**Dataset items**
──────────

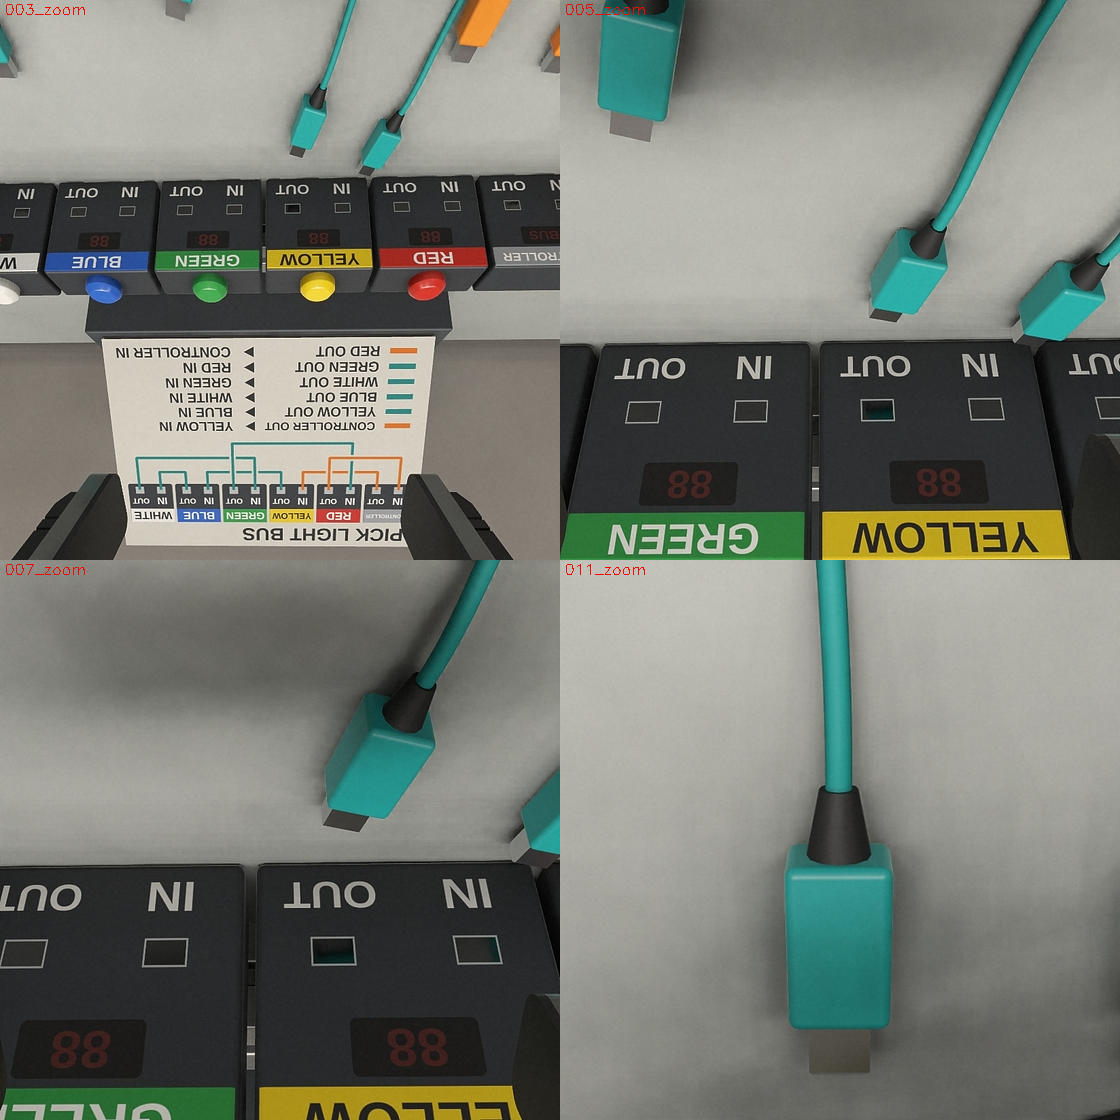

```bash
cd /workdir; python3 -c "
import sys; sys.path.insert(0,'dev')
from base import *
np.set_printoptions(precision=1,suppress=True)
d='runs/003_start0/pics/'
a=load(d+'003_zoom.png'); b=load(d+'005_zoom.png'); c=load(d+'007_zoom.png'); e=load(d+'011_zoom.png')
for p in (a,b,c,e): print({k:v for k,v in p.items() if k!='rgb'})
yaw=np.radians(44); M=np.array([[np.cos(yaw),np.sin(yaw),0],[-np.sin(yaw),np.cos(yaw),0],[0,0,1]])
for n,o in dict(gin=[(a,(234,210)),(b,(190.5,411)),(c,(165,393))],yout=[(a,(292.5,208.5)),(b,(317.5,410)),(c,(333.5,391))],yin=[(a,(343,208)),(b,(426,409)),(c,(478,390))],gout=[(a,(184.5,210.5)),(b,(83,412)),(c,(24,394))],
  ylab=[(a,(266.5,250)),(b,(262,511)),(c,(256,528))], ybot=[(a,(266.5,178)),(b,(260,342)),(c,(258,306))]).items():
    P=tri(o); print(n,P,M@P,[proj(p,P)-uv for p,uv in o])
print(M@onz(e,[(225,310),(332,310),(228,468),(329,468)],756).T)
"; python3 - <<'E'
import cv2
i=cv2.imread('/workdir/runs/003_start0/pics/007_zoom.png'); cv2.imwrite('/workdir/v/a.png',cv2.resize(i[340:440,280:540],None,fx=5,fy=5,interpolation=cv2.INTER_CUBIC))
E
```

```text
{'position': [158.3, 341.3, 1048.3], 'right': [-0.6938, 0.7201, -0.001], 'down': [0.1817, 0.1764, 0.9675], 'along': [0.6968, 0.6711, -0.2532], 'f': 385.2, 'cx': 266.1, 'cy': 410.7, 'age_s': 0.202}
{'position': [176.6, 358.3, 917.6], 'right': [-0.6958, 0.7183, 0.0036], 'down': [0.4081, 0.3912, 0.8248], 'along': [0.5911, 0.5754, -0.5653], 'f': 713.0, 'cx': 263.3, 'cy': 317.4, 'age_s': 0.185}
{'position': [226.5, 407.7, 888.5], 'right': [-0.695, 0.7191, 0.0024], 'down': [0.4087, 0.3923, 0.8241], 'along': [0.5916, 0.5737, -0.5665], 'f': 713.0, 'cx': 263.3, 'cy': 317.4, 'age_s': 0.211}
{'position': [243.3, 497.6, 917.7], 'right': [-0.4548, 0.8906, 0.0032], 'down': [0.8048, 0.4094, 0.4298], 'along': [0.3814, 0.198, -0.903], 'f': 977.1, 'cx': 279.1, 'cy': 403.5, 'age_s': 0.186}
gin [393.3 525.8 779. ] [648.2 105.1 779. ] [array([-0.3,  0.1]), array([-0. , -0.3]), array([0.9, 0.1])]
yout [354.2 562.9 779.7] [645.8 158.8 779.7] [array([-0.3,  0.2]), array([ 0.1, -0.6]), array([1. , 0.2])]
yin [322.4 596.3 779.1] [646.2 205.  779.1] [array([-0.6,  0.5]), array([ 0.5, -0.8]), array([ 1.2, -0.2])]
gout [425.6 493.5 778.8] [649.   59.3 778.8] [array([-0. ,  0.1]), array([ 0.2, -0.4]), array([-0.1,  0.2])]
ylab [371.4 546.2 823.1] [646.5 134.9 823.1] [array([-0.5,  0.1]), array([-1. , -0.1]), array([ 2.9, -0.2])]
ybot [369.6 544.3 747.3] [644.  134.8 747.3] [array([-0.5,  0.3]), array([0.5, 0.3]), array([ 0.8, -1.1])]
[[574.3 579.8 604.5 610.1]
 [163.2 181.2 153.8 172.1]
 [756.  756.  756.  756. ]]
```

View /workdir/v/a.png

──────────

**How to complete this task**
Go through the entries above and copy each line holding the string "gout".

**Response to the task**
for n,o in dict(gin=[(a,(234,210)),(b,(190.5,411)),(c,(165,393))],yout=[(a,(292.5,208.5)),(b,(317.5,410)),(c,(333.5,391))],yin=[(a,(343,208)),(b,(426,409)),(c,(478,390))],gout=[(a,(184.5,210.5)),(b,(83,412)),(c,(24,394))],
gout [425.6 493.5 778.8] [649.   59.3 778.8] [array([-0. ,  0.1]), array([ 0.2, -0.4]), array([-0.1,  0.2])]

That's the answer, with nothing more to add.